Amino acid dating range
Racemization is the process in which one enantiomer of a compound, such as an L-amino acid, converts to the other enantiomer. An older convention, commonly used by biochemists to describe amino acids and sugars, uses the letters D and L to designate absolute configuration Figure 1. In a laboratory setting, scientists are able to measure the degree of racemization using polarimetry, liquid chromatography, capillary electrophoresis, and mass spectrometry.
drawing illustrating the process of determining the date of a log sample by Aspartic acid (one of the 20 amino acids) is usually extracted from samples for this.
Brown Geoscience Research Institute. Due to the strong dependency of racemization rates on temperature, water concentration, and alkalinity, uncertainties regarding conditions of preservation can leave amino-acid-based age relationships among even similar fossils open to question. The survival of amino acids in fossils from the Paleozoic era and the trend for the apparent racemization rate constant to decrease with conventional fossil age assignment raise a serious question concerning the accuracy with which radioisotope age data have been used to represent the real-time history of fossils.
The instability of the twenty amino acids which are the building blocks of proteins provides a possible means for determining the ages of fossils. A preliminary recognition of this possibility appeared in the scientific literature 30 years ago Abelson Since amino acids have widely varying degrees of stability, after the death of an organism the less stable amino acid components will decompose more rapidly than those which are more stable, producing an amino acid signature that is increasingly distributed toward the more stable components as time progresses Hare and Abelson , Lee et al.
Do you want to find a sex partner?
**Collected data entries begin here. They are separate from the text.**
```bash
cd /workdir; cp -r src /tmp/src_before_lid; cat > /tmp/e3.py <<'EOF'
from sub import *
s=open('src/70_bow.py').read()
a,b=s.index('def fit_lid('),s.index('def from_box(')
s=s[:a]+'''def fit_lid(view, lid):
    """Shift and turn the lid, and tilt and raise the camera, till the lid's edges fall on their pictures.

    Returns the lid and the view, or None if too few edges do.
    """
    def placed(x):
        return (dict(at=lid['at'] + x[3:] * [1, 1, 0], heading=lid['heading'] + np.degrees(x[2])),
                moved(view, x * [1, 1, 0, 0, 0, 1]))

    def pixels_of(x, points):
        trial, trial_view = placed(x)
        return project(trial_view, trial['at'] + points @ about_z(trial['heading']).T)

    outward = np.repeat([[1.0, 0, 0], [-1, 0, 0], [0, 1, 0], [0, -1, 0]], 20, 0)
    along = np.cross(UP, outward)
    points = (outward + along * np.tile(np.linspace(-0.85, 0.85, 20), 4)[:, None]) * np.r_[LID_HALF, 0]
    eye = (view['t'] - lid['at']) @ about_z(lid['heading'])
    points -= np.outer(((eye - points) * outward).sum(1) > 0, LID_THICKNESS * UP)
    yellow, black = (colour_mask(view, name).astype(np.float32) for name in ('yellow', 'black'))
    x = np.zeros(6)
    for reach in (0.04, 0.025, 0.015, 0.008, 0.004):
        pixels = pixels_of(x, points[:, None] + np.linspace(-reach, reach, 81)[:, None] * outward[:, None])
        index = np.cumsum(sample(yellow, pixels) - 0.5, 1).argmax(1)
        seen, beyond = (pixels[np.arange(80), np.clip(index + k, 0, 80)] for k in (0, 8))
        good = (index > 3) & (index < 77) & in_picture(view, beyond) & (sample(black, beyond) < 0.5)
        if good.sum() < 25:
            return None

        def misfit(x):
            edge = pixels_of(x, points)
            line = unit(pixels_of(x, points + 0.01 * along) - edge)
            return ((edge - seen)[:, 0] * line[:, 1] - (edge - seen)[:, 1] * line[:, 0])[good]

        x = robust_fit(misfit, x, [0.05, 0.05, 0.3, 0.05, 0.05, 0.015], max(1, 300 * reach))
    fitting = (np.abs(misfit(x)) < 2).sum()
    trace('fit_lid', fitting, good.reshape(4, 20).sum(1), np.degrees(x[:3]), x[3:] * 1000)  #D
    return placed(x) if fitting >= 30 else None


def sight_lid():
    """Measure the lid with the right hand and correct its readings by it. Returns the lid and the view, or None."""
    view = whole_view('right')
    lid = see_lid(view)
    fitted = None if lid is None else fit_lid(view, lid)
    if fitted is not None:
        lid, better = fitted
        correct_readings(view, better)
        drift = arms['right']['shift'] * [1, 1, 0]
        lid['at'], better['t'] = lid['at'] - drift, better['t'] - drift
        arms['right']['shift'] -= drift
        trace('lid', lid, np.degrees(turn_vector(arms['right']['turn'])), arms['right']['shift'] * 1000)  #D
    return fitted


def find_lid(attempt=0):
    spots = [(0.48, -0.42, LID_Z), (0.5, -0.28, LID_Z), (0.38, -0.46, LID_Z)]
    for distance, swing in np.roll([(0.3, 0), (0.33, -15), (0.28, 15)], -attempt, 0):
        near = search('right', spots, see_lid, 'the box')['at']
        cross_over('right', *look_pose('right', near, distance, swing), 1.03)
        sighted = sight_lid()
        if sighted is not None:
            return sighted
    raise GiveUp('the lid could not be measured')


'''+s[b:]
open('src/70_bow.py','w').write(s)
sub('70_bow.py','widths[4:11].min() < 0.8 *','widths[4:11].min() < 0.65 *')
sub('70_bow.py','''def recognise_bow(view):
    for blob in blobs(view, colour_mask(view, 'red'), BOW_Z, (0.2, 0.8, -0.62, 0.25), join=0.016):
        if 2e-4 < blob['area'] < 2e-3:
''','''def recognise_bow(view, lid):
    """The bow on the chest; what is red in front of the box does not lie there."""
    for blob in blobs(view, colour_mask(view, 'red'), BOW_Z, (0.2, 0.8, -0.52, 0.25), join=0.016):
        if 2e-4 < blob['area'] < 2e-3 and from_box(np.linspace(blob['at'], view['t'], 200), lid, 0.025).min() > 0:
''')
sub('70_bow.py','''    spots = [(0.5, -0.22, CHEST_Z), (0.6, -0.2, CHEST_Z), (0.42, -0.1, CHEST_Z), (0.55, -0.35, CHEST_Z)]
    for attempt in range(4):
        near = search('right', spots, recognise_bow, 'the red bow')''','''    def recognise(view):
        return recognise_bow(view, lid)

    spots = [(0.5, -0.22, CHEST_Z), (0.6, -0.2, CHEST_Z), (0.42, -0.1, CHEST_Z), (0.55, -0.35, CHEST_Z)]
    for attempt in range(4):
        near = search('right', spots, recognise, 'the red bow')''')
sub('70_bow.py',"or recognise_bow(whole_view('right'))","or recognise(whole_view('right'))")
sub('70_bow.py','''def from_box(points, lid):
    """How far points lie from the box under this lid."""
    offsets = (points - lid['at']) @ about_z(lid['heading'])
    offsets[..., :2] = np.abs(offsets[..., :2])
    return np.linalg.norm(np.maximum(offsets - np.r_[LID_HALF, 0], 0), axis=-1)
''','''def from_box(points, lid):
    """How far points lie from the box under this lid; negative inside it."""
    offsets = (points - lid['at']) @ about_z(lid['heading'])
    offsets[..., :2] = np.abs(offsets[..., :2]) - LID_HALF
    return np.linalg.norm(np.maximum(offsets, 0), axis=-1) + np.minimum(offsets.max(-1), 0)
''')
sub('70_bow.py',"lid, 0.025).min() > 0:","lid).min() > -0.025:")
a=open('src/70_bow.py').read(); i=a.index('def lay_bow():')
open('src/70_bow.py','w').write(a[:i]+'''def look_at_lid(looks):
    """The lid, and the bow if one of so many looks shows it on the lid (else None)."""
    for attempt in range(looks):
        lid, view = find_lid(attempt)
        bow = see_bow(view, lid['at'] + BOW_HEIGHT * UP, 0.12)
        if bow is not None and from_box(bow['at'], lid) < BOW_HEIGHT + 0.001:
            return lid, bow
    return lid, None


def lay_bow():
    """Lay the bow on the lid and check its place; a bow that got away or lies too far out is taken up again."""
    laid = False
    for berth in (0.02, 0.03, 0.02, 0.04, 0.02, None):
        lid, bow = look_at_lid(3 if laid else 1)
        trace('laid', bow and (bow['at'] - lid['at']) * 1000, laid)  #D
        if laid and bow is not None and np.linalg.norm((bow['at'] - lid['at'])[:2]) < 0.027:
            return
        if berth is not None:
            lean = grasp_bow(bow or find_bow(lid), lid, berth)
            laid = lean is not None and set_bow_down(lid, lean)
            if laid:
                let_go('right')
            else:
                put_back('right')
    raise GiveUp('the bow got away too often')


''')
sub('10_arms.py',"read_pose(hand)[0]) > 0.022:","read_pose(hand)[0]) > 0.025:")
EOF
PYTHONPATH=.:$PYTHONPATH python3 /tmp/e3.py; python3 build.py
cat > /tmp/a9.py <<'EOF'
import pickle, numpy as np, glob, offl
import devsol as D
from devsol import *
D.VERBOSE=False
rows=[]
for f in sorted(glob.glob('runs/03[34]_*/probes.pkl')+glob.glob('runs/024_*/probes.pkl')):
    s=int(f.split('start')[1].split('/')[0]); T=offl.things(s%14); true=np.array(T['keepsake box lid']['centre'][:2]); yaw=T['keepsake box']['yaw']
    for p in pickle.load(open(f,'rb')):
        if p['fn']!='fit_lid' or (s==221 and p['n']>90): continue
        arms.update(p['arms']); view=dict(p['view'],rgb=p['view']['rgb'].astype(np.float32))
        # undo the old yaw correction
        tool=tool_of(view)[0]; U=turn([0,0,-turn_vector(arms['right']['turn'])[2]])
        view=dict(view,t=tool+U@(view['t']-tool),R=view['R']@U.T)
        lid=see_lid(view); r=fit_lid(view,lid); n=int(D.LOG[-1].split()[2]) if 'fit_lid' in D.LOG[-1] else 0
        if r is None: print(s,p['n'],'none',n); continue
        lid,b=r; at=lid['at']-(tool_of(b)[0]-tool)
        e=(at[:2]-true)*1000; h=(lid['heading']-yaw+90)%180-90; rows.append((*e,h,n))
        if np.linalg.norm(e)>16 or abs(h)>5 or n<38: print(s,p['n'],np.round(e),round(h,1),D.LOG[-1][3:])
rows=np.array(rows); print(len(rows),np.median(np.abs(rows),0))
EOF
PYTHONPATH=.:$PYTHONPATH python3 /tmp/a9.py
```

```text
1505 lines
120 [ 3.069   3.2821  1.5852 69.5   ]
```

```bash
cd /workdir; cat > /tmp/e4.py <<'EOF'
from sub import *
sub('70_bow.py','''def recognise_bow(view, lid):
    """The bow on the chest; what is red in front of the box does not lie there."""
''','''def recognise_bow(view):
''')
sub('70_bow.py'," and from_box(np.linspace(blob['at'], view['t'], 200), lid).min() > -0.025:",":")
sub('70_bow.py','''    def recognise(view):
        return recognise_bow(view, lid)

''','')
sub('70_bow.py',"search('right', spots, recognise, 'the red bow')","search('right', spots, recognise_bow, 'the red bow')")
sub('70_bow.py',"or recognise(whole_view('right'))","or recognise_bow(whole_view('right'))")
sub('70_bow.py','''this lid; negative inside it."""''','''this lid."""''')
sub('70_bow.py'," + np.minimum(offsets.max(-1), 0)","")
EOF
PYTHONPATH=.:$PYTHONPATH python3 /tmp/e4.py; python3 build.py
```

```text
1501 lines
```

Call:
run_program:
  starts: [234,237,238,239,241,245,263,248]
It is very easy. Click here, registration is free!Because of the range of variation among individual members of the same species Hare and Abelson , Hare and Mitterer , King and Hare , Jope , amino acids may be expected to provide at best only a broad indication of fossil age. Uncertainty as to the extent to which modern organisms represent in detail the characteristics of their ancient counterparts introduces additional lack of precision in a fossil age based on amino acid ratios.